Re: Need T100 Brake Advice #295149 07/31/03 04:27 PM
Anonymous
Unregistered

Re: Need T100 Brake Advice #295150 07/31/03 07:13 PM
Joined: Feb 2000
Posts: 4,160
ErikB Offline
Toyota Moderator
Autozone and other auto parts stores do NOT sell OEM pads. OEM pads are from the OEM- Toyota.

I would highly recommend Toyota pads as well. They are about the best you can buy for your truck.

Replacing them is nearly as easy as changing a tire, however if your rotors are glazed, they probably need to be turned.

Check the T100 FAQ for discount Toyota parts sources.

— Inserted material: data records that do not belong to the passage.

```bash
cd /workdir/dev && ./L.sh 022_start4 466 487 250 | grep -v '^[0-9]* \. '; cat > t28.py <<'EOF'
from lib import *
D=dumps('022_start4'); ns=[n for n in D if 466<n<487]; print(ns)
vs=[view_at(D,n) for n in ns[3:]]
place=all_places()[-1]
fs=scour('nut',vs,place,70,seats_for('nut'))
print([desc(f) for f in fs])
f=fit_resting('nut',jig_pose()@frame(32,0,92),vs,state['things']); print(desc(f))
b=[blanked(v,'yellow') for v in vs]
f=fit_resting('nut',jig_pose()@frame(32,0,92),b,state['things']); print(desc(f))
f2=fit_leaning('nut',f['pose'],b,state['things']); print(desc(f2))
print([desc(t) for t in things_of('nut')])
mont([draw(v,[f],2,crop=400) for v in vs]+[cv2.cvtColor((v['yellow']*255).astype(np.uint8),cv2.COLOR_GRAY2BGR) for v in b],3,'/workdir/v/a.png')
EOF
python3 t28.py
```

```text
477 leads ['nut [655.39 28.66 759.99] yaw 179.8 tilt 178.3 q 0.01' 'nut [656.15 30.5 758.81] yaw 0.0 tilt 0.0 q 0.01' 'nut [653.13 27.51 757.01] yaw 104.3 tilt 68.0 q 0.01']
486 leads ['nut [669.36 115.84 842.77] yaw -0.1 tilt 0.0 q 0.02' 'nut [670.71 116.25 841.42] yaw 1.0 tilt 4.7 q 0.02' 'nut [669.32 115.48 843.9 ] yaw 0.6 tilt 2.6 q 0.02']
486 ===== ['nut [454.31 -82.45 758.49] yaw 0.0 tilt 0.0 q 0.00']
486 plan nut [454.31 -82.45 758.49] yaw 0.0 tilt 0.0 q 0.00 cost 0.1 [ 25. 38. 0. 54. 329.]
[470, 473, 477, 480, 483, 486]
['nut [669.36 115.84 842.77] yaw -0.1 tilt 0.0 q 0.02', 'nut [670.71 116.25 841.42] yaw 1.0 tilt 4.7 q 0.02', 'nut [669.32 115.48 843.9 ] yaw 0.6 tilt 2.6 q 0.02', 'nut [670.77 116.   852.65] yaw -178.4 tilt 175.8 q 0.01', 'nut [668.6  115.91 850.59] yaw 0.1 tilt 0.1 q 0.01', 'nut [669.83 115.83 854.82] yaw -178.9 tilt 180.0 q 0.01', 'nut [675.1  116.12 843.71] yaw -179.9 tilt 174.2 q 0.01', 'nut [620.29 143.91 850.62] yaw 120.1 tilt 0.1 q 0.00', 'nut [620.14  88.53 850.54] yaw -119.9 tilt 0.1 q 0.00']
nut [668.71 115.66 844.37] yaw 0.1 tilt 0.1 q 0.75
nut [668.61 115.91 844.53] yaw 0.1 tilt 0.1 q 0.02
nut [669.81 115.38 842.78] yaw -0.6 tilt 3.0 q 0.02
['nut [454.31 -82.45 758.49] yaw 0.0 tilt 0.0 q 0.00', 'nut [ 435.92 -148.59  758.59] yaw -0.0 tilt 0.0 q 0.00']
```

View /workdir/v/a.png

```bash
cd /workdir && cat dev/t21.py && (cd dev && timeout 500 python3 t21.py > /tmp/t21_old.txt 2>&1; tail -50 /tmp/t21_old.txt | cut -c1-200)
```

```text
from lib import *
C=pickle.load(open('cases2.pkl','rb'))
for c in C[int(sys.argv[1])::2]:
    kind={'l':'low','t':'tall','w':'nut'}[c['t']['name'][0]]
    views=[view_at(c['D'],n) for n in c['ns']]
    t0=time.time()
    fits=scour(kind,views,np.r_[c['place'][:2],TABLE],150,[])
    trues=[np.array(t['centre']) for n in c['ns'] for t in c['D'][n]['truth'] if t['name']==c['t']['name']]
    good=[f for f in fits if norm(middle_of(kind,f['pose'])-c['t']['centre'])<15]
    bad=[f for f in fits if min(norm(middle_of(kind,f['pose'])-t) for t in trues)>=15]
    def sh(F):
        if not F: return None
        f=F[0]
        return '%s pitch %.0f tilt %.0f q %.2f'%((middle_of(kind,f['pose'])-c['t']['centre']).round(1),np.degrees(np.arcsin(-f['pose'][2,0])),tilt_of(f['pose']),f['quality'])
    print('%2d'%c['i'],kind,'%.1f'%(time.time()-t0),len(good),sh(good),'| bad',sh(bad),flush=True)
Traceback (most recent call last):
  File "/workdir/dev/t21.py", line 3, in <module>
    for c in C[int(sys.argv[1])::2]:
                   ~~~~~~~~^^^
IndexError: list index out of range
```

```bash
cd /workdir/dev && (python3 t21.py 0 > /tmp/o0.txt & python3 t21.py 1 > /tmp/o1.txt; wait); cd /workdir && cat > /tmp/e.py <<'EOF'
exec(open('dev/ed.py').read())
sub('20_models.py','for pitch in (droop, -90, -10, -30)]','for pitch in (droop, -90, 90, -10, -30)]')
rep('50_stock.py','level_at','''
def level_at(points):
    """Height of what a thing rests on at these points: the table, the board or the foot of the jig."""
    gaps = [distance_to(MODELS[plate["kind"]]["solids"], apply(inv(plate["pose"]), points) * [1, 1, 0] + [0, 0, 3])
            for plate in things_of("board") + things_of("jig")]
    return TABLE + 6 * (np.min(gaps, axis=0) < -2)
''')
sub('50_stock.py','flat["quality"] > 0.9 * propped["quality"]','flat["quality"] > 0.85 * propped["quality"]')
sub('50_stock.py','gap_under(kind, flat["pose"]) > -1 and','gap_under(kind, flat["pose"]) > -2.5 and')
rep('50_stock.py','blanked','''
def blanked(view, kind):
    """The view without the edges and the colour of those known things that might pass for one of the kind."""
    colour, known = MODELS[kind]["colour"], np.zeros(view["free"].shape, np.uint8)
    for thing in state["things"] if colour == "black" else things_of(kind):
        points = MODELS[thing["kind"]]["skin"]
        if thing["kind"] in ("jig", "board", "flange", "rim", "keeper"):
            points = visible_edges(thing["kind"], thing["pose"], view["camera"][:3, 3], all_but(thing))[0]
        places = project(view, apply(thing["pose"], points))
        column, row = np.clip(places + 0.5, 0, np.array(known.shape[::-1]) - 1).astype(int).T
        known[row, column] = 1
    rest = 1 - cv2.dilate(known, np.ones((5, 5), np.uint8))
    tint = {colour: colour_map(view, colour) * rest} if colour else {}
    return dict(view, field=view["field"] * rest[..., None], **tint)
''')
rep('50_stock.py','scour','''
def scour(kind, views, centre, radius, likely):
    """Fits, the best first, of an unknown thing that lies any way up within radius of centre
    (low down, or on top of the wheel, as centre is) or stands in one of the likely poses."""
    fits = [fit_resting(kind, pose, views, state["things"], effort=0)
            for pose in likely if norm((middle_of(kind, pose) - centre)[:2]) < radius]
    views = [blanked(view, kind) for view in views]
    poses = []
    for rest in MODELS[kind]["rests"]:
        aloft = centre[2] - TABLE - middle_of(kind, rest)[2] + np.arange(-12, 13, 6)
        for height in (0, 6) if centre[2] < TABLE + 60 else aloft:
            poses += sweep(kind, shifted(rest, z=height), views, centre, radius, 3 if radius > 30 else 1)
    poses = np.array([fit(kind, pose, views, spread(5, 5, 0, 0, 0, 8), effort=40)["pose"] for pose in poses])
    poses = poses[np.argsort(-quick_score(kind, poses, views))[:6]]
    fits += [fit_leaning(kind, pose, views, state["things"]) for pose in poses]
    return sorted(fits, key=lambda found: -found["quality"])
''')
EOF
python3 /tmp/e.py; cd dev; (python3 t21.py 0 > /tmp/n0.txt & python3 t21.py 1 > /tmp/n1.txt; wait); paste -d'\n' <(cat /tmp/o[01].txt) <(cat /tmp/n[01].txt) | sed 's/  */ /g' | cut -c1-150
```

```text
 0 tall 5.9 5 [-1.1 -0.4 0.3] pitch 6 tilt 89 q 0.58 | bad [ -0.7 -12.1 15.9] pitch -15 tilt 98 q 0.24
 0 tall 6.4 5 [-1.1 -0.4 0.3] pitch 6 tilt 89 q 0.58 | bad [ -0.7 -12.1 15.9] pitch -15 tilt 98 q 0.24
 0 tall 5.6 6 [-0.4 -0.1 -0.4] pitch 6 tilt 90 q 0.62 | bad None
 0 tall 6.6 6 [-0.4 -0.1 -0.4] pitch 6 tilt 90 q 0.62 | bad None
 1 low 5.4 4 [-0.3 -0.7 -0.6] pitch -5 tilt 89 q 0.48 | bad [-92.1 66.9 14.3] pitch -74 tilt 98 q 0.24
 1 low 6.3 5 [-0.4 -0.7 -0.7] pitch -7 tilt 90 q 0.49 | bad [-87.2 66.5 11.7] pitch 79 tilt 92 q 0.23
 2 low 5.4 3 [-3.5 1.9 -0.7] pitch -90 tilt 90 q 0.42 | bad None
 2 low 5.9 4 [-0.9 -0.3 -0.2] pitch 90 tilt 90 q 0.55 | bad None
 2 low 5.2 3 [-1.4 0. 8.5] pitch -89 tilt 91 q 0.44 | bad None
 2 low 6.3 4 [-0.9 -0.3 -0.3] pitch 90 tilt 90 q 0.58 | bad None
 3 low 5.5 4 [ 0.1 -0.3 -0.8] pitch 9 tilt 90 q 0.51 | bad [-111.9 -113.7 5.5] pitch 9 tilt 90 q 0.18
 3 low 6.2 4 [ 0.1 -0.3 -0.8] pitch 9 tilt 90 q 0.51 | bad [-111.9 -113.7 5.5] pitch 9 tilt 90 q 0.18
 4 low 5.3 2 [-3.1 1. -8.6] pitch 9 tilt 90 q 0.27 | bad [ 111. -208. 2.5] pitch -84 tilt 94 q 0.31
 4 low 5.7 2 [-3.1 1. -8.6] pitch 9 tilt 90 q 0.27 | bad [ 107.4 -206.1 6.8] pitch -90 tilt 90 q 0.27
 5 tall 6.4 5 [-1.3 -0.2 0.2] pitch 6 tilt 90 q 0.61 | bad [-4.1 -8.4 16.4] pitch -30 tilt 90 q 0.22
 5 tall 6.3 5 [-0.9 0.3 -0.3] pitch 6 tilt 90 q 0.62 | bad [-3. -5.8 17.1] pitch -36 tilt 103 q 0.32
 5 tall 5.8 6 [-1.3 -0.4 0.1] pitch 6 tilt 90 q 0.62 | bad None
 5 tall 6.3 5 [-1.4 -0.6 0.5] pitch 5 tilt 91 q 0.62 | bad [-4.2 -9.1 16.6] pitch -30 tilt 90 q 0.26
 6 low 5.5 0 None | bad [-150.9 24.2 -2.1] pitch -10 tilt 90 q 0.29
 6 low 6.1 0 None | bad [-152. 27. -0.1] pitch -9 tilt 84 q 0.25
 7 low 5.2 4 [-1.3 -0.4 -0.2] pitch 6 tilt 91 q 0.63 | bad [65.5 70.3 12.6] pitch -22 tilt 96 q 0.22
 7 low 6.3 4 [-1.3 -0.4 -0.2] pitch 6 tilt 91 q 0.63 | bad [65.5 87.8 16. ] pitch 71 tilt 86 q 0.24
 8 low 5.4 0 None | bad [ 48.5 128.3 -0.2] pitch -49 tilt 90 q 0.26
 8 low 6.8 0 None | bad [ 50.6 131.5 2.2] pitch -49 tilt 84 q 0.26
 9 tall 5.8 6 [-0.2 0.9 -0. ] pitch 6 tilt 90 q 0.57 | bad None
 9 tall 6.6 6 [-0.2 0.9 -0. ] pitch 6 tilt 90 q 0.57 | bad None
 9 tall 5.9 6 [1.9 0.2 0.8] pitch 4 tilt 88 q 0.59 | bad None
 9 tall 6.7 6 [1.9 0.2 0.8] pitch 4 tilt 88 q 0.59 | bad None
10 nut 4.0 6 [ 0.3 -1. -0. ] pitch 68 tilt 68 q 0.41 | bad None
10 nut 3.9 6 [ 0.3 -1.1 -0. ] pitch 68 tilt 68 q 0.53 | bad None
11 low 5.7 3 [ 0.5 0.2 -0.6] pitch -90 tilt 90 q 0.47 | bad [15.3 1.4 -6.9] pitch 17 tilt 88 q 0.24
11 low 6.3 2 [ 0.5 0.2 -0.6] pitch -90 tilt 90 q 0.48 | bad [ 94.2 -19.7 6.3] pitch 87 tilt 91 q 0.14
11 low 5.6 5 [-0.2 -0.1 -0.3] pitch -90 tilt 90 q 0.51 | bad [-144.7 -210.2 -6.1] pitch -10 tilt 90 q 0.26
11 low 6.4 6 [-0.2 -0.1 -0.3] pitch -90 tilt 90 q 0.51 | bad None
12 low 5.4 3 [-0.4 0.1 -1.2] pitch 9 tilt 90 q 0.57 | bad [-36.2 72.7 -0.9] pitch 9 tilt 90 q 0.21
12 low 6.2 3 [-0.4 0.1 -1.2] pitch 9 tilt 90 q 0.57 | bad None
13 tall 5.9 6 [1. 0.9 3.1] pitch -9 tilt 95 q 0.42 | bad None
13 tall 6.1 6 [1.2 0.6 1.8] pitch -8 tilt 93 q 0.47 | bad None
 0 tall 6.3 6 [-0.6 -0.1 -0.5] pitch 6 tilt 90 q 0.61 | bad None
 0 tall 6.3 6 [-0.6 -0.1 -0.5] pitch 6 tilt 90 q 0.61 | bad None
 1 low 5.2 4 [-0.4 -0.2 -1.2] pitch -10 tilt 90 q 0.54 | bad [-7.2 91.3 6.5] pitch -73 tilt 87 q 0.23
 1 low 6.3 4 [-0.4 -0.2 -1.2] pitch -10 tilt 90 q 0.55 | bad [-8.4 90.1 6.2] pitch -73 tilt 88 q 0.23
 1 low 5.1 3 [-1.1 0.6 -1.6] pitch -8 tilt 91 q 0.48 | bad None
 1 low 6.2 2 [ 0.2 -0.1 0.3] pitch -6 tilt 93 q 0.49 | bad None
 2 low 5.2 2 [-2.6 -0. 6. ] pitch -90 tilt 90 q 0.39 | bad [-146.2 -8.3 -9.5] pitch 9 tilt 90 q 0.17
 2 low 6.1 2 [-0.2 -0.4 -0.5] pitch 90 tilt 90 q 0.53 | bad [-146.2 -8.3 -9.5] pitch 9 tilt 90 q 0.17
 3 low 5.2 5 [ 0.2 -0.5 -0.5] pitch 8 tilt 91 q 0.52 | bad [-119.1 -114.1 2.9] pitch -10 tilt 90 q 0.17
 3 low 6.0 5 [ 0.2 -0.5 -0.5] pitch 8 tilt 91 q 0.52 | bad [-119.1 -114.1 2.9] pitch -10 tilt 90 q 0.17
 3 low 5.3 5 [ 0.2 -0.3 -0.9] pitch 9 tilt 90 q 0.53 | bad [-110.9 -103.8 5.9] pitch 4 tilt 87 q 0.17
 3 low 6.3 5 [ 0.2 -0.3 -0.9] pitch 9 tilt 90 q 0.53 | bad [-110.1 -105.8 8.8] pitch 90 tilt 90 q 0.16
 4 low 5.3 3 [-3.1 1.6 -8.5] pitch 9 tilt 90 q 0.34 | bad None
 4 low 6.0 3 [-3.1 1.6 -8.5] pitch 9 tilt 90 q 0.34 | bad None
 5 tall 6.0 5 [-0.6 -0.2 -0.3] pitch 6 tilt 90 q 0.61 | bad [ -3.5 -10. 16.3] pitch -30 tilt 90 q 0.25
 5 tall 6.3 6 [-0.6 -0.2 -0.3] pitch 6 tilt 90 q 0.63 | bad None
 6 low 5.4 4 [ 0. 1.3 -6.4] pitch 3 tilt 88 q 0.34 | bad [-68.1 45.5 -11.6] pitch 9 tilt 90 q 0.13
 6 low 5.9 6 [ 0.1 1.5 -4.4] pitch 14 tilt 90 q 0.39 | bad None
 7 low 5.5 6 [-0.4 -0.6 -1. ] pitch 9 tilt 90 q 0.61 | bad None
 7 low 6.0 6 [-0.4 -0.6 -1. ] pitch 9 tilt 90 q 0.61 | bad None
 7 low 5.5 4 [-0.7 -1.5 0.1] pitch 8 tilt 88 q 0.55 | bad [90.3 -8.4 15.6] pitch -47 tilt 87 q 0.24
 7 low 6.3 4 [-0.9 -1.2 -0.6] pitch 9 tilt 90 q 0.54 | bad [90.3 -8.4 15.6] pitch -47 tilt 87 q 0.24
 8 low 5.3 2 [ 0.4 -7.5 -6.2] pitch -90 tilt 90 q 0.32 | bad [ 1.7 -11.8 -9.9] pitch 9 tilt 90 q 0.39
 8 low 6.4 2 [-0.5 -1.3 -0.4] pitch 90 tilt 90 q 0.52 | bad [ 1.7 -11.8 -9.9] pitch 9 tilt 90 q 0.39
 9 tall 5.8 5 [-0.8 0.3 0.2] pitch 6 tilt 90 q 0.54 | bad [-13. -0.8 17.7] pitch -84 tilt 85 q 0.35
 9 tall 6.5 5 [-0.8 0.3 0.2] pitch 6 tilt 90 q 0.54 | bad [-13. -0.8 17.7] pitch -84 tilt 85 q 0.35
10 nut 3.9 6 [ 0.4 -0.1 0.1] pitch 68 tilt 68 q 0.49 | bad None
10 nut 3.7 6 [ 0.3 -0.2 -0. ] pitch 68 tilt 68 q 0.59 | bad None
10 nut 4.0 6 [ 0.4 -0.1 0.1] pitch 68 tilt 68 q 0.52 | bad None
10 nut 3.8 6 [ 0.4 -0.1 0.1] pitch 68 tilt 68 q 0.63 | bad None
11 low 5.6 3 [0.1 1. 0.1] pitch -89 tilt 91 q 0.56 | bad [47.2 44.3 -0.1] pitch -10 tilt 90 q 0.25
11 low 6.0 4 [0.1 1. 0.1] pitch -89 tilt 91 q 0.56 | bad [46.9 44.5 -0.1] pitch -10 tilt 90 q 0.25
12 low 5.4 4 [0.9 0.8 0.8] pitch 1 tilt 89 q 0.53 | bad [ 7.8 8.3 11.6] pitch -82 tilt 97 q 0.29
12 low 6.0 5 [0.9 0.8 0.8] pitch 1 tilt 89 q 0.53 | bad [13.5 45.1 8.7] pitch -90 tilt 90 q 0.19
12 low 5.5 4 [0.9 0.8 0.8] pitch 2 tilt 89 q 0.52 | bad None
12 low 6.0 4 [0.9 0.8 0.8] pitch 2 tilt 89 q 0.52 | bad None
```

Last edited by ErikB; 07/31/03 07:23 PM.

'97 4Runner, '06 F350, '86 4Runner, '05 WR450
http://home.4x4wire.com/erik
Re: Need T100 Brake Advice #295151 07/31/03 08:13 PM
Joined: Nov 2002
Posts: 459
A
airrikk17 Offline
Mudrunner
youll probably be in need of new rotors now too . the squeling was probably because who ever did you pad replacemnt before didnt put the anti sqeuling thing back behind the pads when they were replaced. that with a little spot of grease to hold them in place . i almost didnt putthem in when i did my new brakes because they new pads didnt come with them , and they werent oem pads . but i slipped them in atthe last minute , my only problem was ,my rotors were so warped that i had to cut so much off that they warped again within a month . now i bought some slotted rotors which are sitting in my bedroom waiting for me to put them on , hopefully ill get to it tomorrow.

airrikk17


'07 toyota fj crusier, with a bunch of goodies
84' jeep cj-7 , current offroad only project
Re: Need T100 Brake Advice [Re: airrikk17] #295152 07/31/03 09:09 PM
Joined: Dec 2002
Posts: 924
Kookadala Offline
Rock Warrior
I just replaced the rotors on my 96 T, so if you are interested in purchasing my original rotors I would be happy to sell them. They do need to be turned but have never been done before so plenty of meat left. They actually look and feel pretty smooth except for one spot so you might even be able to get off without turning them, but that is not the recommended way to do it. Send me a PM if interested and we can talk price.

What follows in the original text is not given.